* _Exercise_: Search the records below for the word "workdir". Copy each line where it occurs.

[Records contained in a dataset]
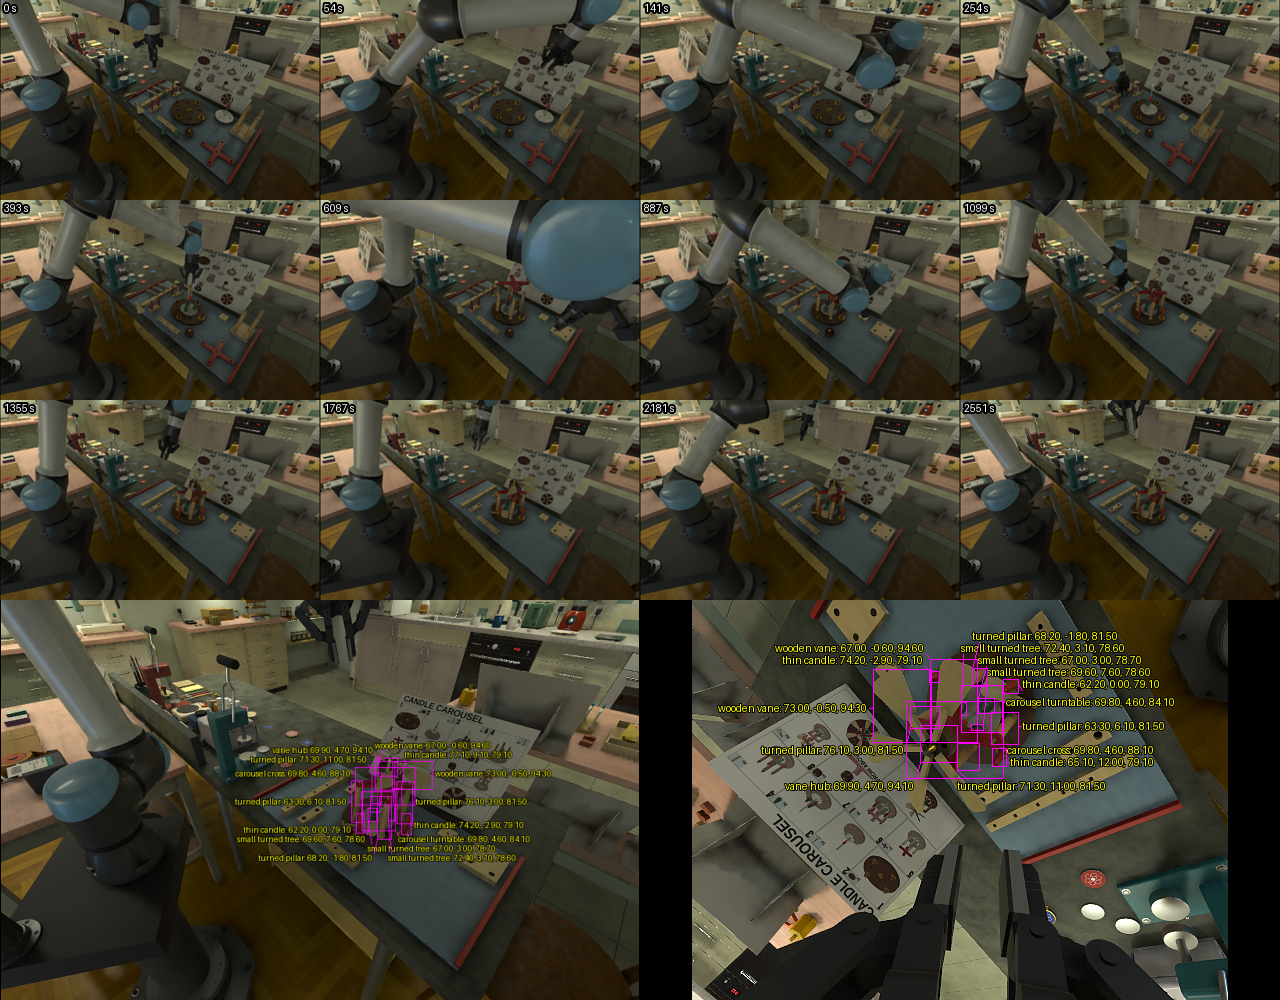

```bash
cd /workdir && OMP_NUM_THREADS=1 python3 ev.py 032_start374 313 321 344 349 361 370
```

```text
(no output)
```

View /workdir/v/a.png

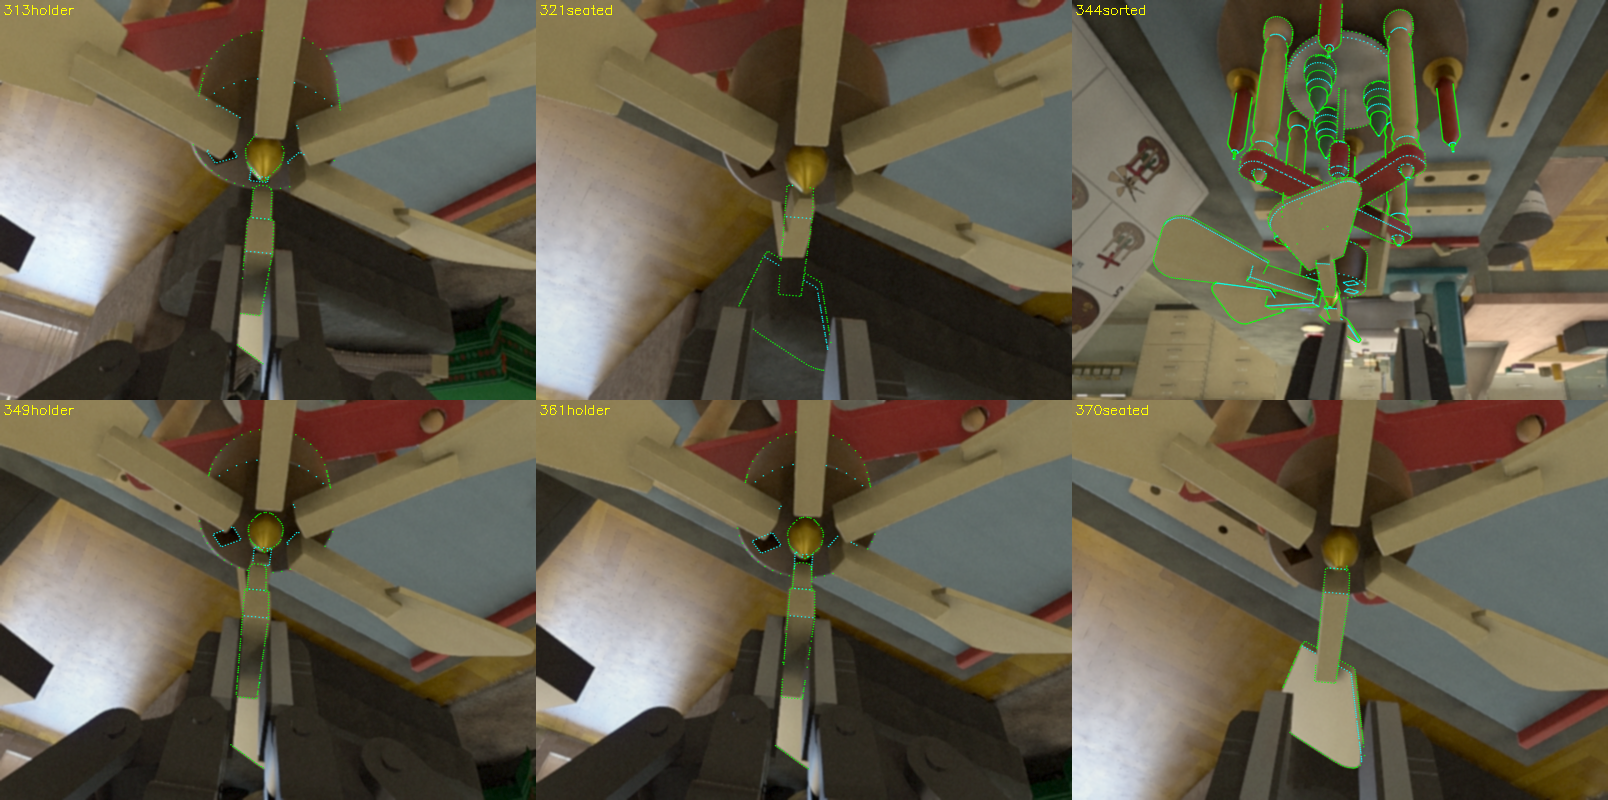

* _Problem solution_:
cd /workdir && OMP_NUM_THREADS=1 python3 ev.py 032_start374 313 321 344 349 361 370
View /workdir/v/a.png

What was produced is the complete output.